June’s small circle barely overlapped his; her friends were Christian, future nurses and social workers and mothers, and they held themselves apart from the radical girls with wide Afros and new names and hoop earrings to their shoulders, and apart from the Black Power boys in tight jeans and berets, sexy and scary and wrong, and they held themselves apart from the white girls who were everywhere, Jewish girls with auburn Afros and little blue glasses on their long noses, Protestant girls with Breck-shampoo blonde hair, flat as silk to their skinny behinds, managing to apologize for that hair and still toss it around a room like Stardust. If June had not moved to Boston, by chance and because her mother’s best friend was director of a nursing program, she might have lost Huddie sooner. But she saw him play two games for the Celtics (her mother’s best friend was a fan, had touched the smooth hands of JoJo White and wept during John Havlicek’s last game), jumping to the very rim of the basket, above the heads of bigger men, and she saw him fall to the hardwood floor like wet laundry.

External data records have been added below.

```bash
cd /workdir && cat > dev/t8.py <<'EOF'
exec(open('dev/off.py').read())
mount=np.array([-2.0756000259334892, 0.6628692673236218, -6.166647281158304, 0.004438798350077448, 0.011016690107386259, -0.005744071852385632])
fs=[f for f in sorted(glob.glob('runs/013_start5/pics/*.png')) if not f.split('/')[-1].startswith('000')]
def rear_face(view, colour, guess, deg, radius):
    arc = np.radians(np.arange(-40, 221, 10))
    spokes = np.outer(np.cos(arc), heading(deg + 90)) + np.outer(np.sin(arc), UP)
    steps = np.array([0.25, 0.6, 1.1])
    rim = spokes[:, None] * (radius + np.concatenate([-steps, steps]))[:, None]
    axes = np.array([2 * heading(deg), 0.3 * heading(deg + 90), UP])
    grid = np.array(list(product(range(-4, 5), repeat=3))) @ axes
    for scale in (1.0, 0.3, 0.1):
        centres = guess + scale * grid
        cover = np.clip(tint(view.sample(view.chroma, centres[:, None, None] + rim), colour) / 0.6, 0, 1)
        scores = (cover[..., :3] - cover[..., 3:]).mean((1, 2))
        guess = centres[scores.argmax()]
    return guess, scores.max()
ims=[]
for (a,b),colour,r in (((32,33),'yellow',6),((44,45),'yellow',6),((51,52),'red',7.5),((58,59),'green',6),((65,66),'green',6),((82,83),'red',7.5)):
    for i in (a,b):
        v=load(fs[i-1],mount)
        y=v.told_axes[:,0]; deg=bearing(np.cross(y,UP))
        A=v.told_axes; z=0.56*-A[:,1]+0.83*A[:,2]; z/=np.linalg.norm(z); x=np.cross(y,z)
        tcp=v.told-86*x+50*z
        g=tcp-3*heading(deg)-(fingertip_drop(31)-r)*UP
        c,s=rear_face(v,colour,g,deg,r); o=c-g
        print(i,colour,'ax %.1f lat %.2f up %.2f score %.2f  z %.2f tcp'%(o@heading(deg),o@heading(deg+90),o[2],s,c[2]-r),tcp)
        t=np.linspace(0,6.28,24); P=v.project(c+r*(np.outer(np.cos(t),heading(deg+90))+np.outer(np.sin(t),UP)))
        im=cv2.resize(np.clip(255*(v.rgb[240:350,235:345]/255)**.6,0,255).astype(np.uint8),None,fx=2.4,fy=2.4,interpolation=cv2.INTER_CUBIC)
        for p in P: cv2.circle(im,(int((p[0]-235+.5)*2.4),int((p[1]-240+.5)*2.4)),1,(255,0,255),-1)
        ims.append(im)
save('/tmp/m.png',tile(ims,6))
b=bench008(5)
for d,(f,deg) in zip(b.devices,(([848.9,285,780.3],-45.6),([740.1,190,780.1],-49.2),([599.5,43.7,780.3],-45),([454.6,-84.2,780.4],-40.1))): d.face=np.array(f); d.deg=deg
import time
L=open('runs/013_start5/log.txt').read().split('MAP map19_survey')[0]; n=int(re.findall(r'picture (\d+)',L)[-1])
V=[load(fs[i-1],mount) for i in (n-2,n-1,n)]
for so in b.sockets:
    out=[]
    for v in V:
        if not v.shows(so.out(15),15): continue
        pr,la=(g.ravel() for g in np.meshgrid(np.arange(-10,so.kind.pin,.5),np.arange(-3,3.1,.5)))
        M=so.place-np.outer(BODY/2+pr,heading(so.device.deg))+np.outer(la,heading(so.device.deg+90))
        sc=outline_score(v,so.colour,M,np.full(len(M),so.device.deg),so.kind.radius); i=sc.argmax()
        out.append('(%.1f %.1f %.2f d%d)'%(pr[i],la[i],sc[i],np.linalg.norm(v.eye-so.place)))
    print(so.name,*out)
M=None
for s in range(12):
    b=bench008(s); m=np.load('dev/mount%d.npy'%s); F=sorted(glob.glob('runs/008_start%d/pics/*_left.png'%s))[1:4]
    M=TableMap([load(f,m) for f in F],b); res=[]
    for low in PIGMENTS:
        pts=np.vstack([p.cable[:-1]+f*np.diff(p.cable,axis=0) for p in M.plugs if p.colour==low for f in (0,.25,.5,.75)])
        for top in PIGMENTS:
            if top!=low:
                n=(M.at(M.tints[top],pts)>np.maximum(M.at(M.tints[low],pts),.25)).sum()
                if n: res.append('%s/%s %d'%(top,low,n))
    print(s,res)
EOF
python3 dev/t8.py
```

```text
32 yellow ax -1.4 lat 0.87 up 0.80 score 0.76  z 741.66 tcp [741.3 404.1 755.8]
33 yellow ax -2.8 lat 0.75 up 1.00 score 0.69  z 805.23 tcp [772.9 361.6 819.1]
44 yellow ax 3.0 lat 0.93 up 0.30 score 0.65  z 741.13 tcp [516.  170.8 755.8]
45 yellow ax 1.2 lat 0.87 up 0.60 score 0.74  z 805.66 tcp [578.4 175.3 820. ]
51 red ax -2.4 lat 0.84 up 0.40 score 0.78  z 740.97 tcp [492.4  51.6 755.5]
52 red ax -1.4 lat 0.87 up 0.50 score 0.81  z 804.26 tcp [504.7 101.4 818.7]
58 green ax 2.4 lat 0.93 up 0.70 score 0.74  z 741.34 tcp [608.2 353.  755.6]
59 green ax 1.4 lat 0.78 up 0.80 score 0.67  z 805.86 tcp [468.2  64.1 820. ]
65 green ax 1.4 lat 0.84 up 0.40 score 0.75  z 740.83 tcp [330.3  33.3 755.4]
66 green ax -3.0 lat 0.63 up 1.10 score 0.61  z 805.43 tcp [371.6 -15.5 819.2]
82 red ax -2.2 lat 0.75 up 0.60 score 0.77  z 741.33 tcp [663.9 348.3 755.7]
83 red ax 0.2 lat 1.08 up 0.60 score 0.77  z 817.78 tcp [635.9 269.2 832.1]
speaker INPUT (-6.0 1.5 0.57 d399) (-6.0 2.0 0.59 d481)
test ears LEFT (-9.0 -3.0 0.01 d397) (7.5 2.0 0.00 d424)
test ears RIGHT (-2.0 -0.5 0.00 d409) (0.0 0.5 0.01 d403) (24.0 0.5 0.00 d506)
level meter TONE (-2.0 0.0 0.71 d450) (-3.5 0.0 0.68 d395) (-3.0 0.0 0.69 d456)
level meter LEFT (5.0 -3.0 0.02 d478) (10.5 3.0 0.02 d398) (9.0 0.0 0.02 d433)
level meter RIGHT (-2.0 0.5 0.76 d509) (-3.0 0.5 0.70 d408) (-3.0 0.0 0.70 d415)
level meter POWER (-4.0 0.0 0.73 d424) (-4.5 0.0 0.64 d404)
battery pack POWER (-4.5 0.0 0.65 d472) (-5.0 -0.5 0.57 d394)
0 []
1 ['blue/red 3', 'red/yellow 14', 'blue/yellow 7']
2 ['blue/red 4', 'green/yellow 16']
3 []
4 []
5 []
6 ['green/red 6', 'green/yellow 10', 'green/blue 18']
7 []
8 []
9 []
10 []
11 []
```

She heard the snap before she saw him curl up, grey with pain, and although it broke her heart, she was reasonably sure he wouldn’t play again.
She had a girlfriend hand-deliver a sympathetic and encouraging card to his hospital room. She wrote Huddie about her old boyfriend who broke his knee and went on to play three more seasons (in high school and badly, she did not write) and sent a batch of oatmeal-raisin cookies. After two weeks, she sent another batch of cookies to his apartment with a friendly, dignified note on her own stationery suggesting the name of a good physical therapist. Finally he had to thank her, and as sweetly as she could, she kept him on the phone until a visit seemed in order. She was maid, secretary, cheerleader, and rehab assistant. She did not presume to call herself girlfriend, and when the model types were around she faded, and when they stopped coming, when his contract was not renewed and the Phoenix Suns went back on their offer and the Italians sent only a case of Barbaresco and their condolences, she made spaghetti with Italian sausage and listened while Huddie talked about red wine and the kind of restaurant he’d like to run. She finished nursing school and they were still together. And he had not found his feet in real estate or insurance or franchises and he didn’t sleep well or long. He never blamed anyone. June was happy to be pregnant, happy to be a pediatric nurse, happy to leave the terrible cold and terrible white people of Boston, happy to be handsome, kind Huddie Lester’s wife. She willed him to be happy with her.